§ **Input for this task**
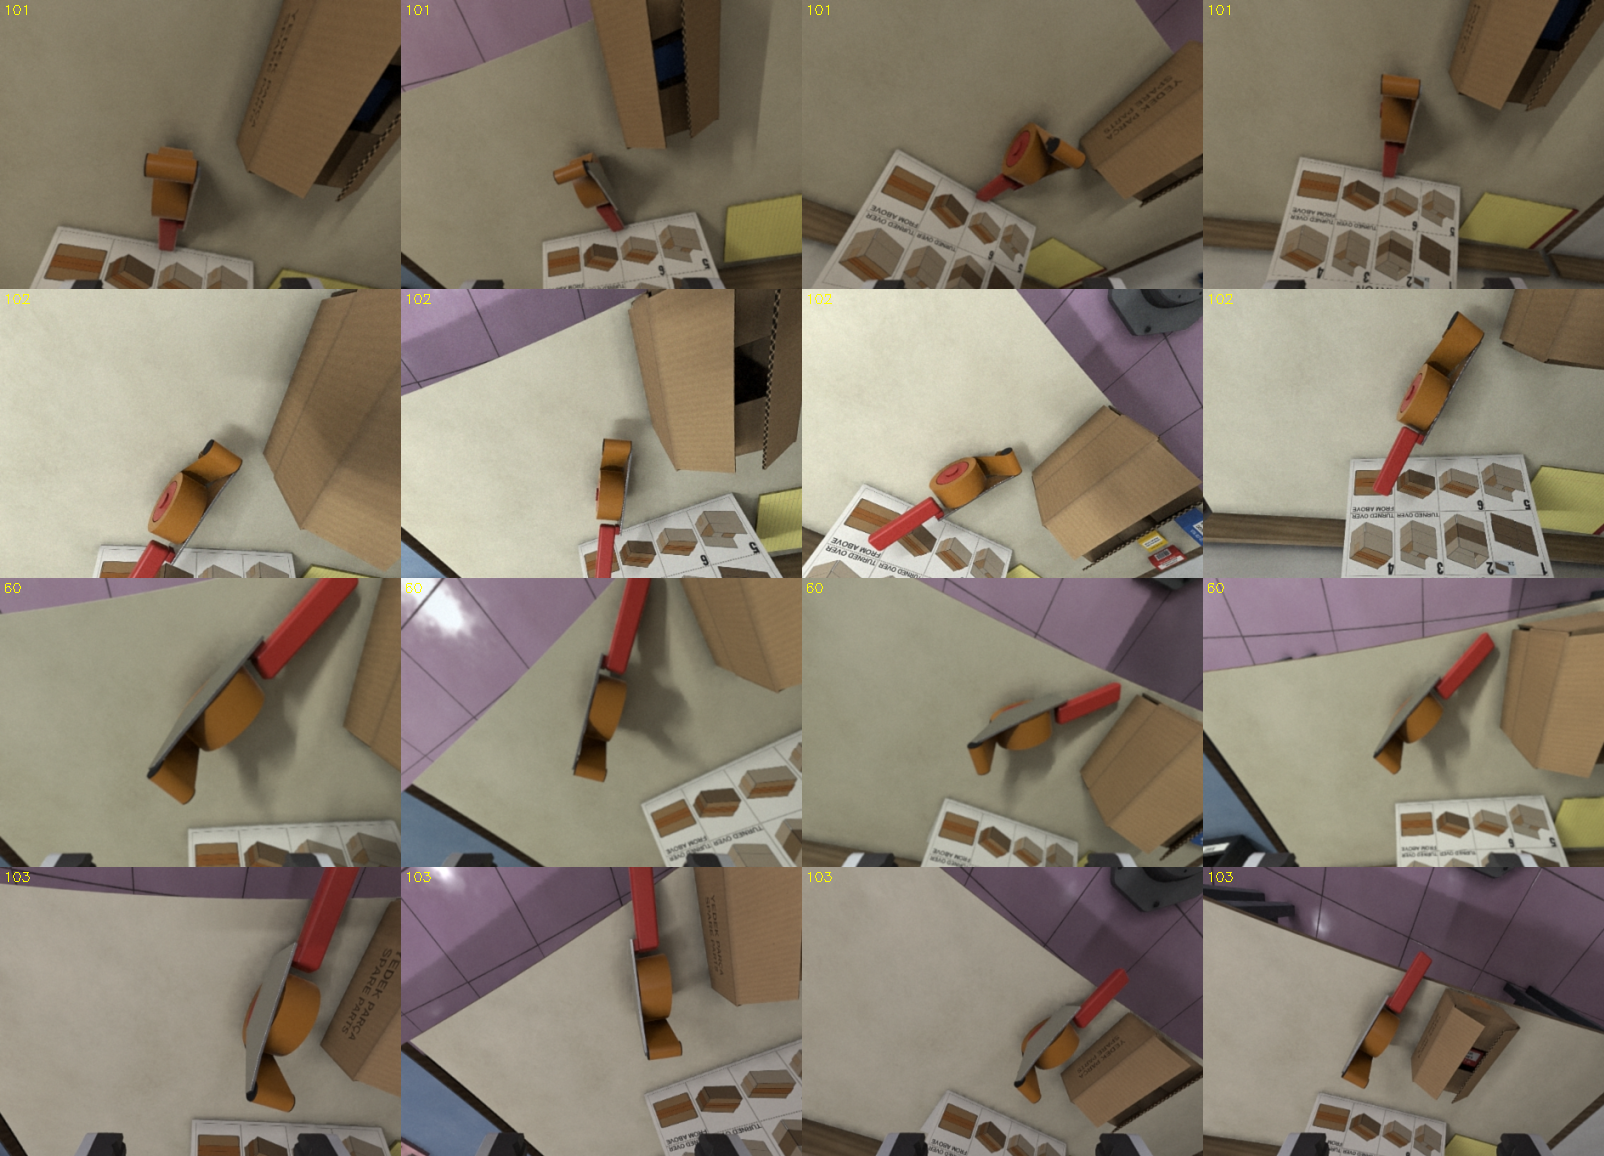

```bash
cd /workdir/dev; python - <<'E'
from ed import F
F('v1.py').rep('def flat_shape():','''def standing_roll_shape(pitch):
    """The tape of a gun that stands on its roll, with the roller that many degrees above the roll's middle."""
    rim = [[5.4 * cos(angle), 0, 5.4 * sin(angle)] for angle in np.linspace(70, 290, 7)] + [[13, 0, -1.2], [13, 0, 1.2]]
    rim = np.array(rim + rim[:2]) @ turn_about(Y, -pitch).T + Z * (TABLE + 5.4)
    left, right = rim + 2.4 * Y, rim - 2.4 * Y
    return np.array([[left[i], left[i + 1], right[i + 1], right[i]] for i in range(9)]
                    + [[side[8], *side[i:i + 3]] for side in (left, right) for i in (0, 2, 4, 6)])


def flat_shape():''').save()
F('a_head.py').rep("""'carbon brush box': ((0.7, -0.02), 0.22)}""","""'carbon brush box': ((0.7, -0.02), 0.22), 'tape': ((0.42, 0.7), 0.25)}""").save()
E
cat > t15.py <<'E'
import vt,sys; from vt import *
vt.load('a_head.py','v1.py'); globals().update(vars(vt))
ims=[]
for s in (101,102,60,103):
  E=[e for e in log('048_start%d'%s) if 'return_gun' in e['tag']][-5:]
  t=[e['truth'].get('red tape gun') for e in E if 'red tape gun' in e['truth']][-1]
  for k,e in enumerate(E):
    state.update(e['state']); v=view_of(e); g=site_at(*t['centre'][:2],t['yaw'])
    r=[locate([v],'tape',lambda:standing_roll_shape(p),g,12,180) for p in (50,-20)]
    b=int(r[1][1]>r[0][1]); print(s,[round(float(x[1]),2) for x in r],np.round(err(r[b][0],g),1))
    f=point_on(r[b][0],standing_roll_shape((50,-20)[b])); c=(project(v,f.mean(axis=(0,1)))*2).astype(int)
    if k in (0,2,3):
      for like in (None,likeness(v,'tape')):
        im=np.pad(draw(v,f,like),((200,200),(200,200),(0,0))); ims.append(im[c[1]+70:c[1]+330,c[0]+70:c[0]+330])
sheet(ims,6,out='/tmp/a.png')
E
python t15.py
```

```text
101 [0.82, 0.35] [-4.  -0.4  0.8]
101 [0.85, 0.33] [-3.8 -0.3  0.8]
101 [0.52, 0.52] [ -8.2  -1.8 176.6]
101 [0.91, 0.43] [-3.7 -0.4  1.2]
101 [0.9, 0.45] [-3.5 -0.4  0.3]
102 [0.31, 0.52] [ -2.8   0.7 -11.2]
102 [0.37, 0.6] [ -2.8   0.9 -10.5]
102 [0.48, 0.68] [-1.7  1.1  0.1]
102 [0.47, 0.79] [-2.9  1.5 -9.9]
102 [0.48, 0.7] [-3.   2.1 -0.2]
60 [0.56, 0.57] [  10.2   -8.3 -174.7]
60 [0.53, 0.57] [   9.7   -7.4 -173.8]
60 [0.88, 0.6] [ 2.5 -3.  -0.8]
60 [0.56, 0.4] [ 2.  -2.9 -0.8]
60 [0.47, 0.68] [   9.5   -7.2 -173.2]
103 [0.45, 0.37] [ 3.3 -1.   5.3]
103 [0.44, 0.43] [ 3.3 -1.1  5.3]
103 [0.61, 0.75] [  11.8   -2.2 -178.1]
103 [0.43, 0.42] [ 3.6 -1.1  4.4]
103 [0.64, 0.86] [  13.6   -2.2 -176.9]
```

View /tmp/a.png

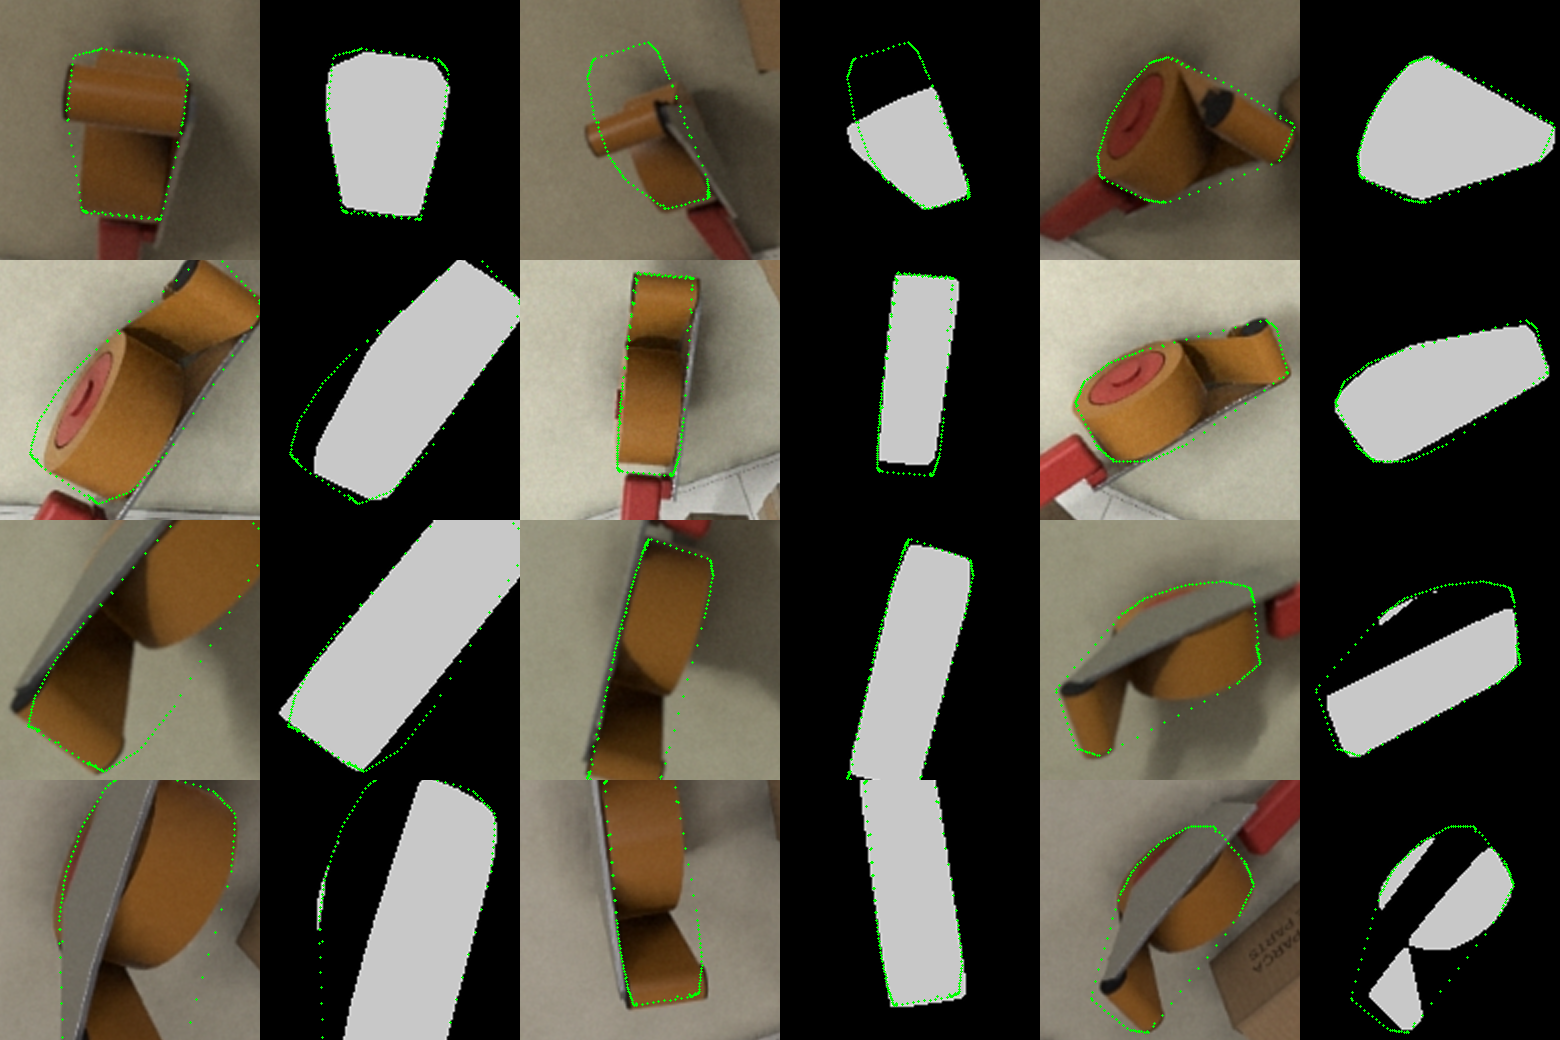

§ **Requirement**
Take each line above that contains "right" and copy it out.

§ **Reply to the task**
    left, right = rim + 2.4 * Y, rim - 2.4 * Y
    return np.array([[left[i], left[i + 1], right[i + 1], right[i]] for i in range(9)]
                    + [[side[8], *side[i:i + 3]] for side in (left, right) for i in (0, 2, 4, 6)])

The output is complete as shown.